De plus en plus de composants quasi irremplaçables
Depuis le lancement du premier iPhone, en 2007, le nombre de pièces qui compliquent la tâche des réparateurs indépendants n’a cessé de croître. Les modèles 3GS (2009), 5 (2012), 5S ou 5C (2013) étaient encore épargnés : seuls le processeur et le modem portaient un numéro de série indissociable du système du téléphone. Ces éléments ne faisant quasiment jamais l’objet d’une réparation, ça ne posait pas de problème. Mais, à partir de 2016, le phénomène s’est accéléré, et il touche désormais des composants comme l’appareil photo ou le capteur de reconnaissance faciale. La part des pièces sérialisées s’est hissée à plus de 20 % sur l’iPhone 7 puis sur le 8 (2017), à 40 % sur les XR et XS (2018), ou encore à 45 % sur l’iPhone 12 (2020). Au mieux, les pièces sont reprogrammables, mais dans la majorité des cas, elles ne fonctionnent qu’avec la carte mère d’origine, et seule une microsoudure complexe peut régler le problème.

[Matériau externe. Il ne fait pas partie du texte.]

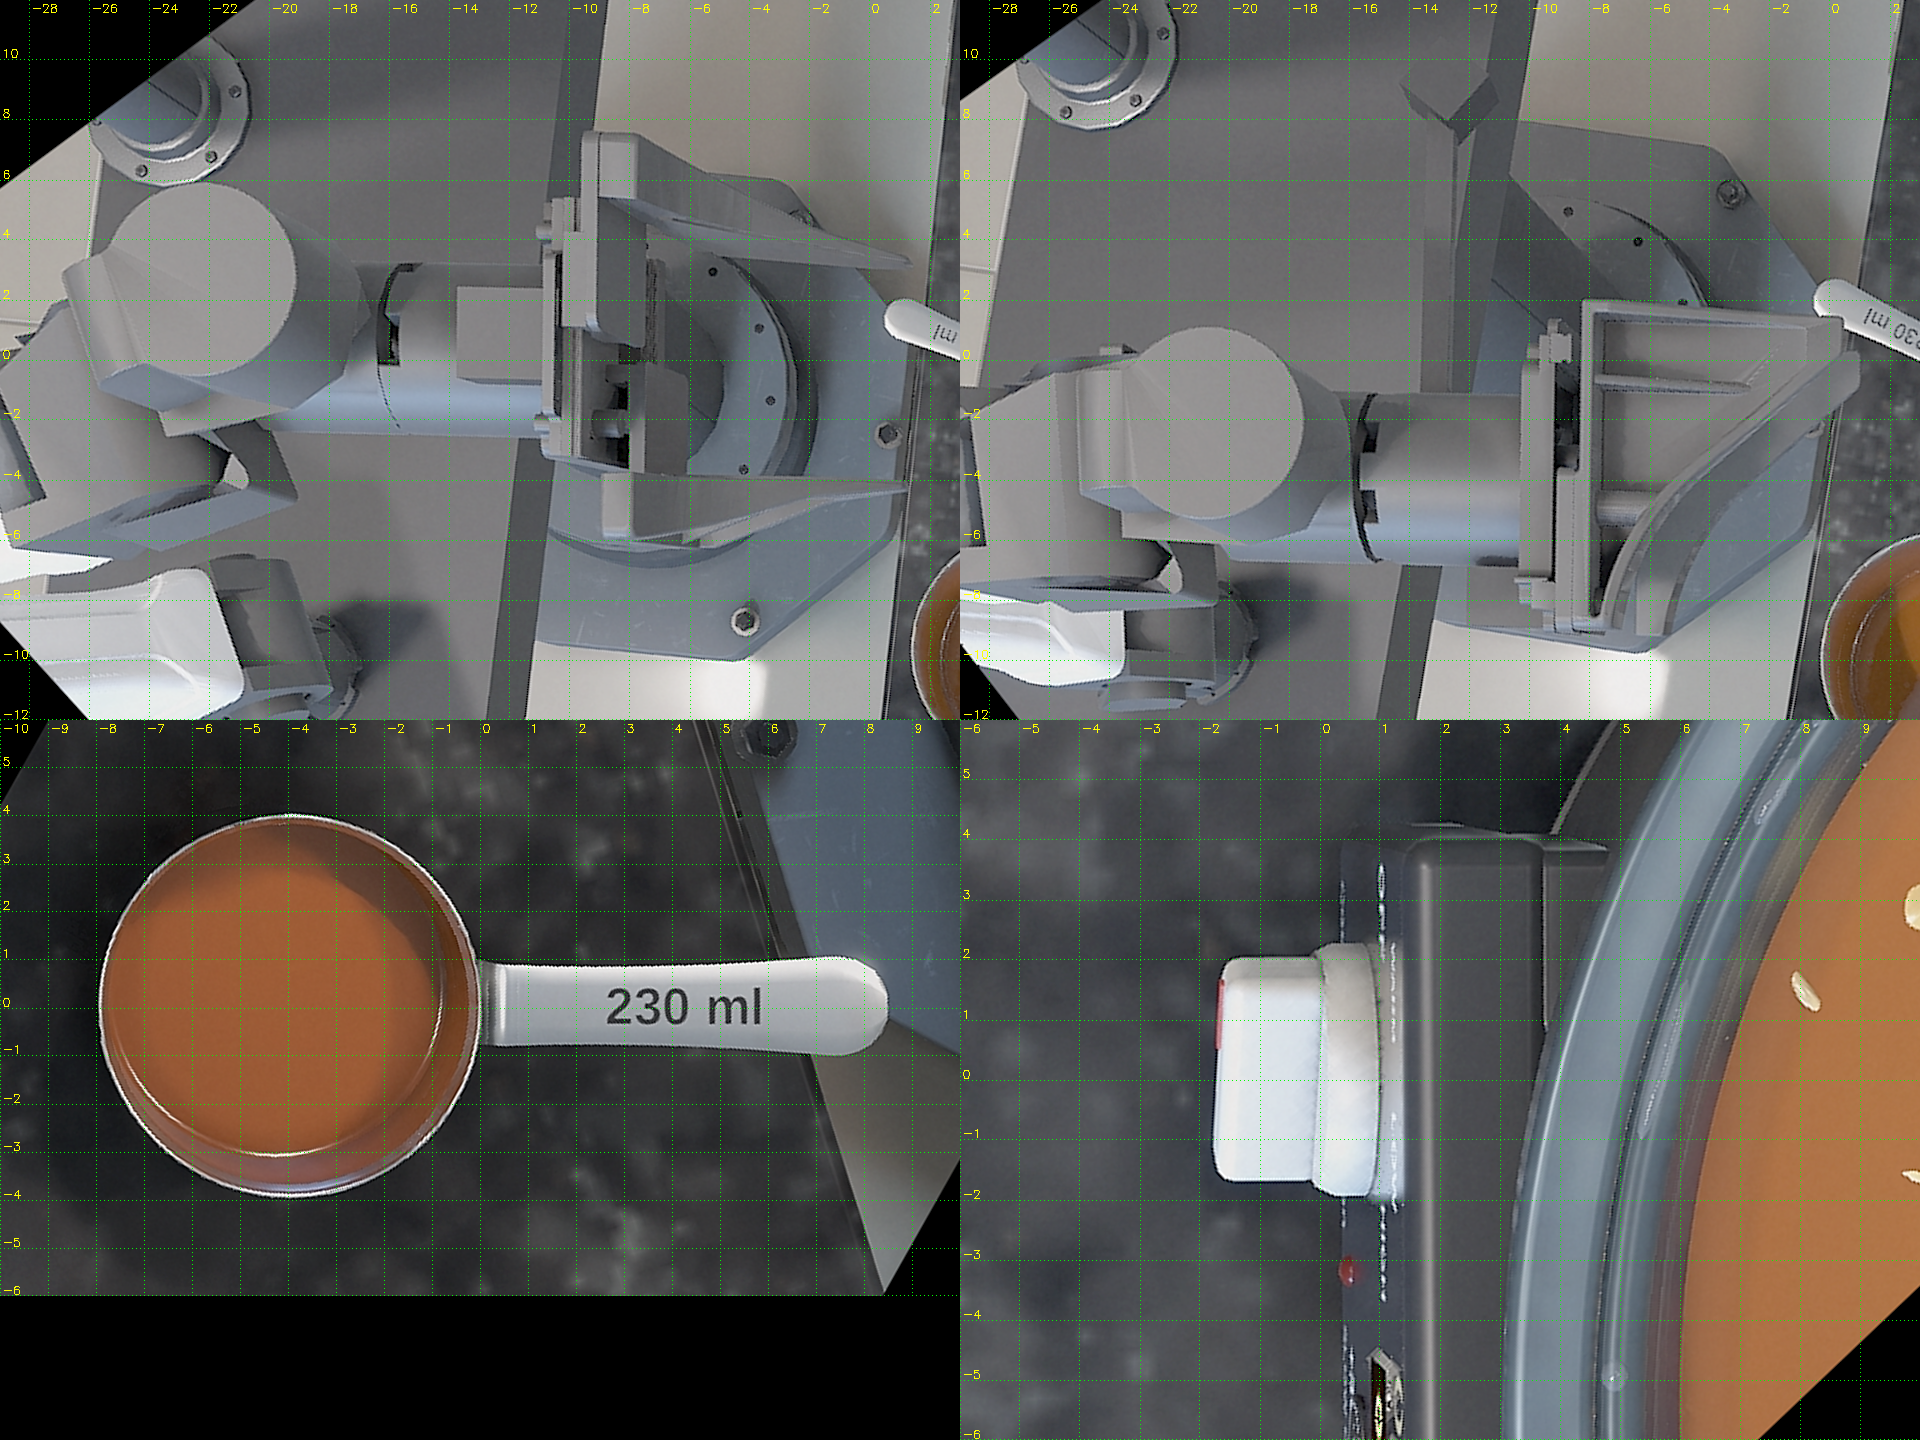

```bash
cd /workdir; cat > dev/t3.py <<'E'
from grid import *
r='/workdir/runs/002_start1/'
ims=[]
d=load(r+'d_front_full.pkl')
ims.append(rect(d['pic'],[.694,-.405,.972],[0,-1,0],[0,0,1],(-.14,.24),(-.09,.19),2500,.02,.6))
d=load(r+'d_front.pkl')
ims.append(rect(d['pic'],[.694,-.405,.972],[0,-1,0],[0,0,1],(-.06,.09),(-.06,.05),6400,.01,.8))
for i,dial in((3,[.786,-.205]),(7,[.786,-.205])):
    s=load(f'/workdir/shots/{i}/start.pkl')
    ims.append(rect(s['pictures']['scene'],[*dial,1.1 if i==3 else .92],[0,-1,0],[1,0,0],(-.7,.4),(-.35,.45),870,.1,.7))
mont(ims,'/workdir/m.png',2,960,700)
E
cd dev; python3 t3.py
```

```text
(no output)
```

Source : The Repair Academy (2021) - 23 composants et périphériques usuellement changés sur un iPhone ont été pris en compte.
Des notifications anxiogènes
Lorsqu’un réparateur non agréé remplace l’écran, la batterie ou bien les capteurs d’un iPhone, même par une pièce d’origine Apple, un message de nature à inquiéter le consommateur s’affiche. Dans certains cas, des fonctionnalités disparaissent (ici, la reconnaissance faciale Face ID).
(1) Les 150 sites de réparation WeFix seront opérationnels en juin 2022.